Modeling mass surveillance disclosure regulations on an updated form of environmental impact statement will help protect everyone’s privacy. Mandating disclosure and impact analysis by those proposing to watch us in and through public spaces will enable an informed conversation about privacy in public. Additionally, the need to build in consideration of the consequences of surveillance into project planning, as well as the danger of bad publicity arising from excessive surveillance proposals, will act as a counterweight to the adoption of mass data collection projects, just as it did in the environmental context. In the long run, well-crafted disclosure and analysis rules could pave the way for more systematic protection for privacy – as it did in the environmental context.

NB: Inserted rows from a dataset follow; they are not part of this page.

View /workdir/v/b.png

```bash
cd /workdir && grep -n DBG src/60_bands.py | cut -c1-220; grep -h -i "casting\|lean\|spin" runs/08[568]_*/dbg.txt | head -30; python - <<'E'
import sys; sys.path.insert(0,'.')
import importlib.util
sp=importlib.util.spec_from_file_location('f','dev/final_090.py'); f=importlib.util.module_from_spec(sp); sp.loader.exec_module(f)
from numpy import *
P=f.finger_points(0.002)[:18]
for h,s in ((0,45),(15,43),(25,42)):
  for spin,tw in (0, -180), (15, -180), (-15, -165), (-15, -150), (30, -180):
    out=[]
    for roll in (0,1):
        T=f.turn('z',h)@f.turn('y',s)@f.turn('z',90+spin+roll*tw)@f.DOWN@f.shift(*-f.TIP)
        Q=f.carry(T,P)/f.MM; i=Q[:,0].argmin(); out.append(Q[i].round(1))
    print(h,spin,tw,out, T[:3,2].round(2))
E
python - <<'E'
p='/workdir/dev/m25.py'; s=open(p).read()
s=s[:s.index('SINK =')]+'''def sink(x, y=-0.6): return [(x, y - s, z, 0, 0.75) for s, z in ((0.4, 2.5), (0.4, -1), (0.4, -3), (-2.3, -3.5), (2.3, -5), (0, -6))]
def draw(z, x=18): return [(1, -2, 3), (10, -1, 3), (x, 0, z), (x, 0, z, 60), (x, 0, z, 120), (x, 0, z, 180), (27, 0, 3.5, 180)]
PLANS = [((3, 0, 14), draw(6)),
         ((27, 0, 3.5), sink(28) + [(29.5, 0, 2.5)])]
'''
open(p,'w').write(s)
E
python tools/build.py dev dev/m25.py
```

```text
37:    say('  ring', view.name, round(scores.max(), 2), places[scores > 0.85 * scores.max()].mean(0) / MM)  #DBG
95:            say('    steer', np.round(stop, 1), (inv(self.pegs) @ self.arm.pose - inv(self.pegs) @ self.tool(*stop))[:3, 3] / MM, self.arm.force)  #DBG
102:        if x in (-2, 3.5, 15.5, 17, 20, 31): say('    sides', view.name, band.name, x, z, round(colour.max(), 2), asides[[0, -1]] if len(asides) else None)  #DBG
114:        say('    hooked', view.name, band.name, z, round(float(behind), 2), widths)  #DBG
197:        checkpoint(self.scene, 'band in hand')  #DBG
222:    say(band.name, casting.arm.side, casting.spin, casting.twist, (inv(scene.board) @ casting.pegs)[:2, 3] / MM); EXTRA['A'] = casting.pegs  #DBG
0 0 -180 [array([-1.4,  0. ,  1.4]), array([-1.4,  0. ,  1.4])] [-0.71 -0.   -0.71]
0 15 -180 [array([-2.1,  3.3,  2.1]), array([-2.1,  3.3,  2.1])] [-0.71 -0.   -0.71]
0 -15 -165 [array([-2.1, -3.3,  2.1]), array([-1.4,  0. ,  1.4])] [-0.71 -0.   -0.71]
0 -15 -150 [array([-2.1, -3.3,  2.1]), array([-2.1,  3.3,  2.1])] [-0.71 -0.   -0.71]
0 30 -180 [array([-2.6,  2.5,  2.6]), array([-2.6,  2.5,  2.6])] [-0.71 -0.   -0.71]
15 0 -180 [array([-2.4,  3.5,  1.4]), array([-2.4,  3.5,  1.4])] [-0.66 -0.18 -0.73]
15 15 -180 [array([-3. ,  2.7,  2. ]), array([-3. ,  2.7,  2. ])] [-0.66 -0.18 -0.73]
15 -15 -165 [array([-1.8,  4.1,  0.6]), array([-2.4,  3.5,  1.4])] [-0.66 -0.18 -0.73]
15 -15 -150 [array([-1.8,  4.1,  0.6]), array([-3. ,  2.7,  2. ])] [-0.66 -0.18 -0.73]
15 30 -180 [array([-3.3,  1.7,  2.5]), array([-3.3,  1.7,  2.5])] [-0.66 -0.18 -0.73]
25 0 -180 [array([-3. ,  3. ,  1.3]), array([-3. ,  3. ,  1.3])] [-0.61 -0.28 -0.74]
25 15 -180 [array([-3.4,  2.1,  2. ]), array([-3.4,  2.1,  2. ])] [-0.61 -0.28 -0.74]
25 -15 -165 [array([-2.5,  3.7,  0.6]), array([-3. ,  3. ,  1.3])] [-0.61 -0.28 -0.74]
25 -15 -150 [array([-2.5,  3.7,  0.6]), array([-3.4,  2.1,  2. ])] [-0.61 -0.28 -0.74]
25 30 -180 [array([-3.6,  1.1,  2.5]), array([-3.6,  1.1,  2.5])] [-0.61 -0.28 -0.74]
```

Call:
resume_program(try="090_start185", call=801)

Effective US substantive regulation will require the regulator to know a great deal about who and what is being recorded and about the costs and benefits of personal information acquisition and uses. At present we know relatively little about how to measure these; the privacy equivalent of the environmental impact statement will not only provide case studies, but occasions to grow expertise.
Environmental impact statements may be out of fashion today, but they played an important role in educating the public, policy-makers, and also builders about environmental risks and costs, especially in the early days of environmental regulation. In the US, these are still the early days of privacy regulation. We can apply what we have learned from more than thirty years of environmental disclosures to craft a better regime for disclosure, and thus analysis and debate, of the rapidly increasing number of public and private projects that involve mass surveillance.
Part I of this article gives examples of mass surveillance activities drawn from both the private and public sectors. It argues that mass surveillance is already very great, is growing, and that it is difficult to monitor and poorly understood. This Part also discusses how the deployment of privacy-destroying technology can be seen as a form of market failure. Part I then provides the context for the argument that follows. It briefly surveys the limited and inadequate doctrinal legal tools available to respond to the deployment of mass surveillance technologies and notes the existence of a wide gap when it comes to surveillance in or through public spaces. Then it provides a very quick summary of the Privacy Impact Notice (PINs) proposal, noting that the aim of this article is to make the case in principle for the utility and validity of Privacy Impact Notices without tying the argument to any particular level of coverage.
Part II first explains how, with the National Environmental Policy Act of 1969 (NEPA), environmental law responded to a similar set of market failure problems relating to physical harms to the environment. It outlines the main features of the Environmental Impact Statement (EIS) requirement for environmentally sensitive projects and then argues that we can learn from NEPA’s successes and defects in order to craft a Privacy Impact Notice (PIN) requirement triggered by plans to engage in mass surveillance. It contrasts the PIN proposal to the existing, much more limited, federal privacy analysis requirement, known as Privacy Impact Assessments. Part II also provides an initial sketch of what a PIN proposal would cover, in particular which sorts of activities would have presumptive safe harbors and which would likely be subject to the most thorough analysis and disclosure requirements. The final section of Part II examines whether the PINs proposal would have applications to surveillance and data-collection in online public spaces such as Facebook, Twitter, and other virtual spaces. It also considers what the PINs proposal would have to offer towards addressing the now-notorious problem of the NSA’s drift-net surveillance of telephone conversations, emails, and web-based communications.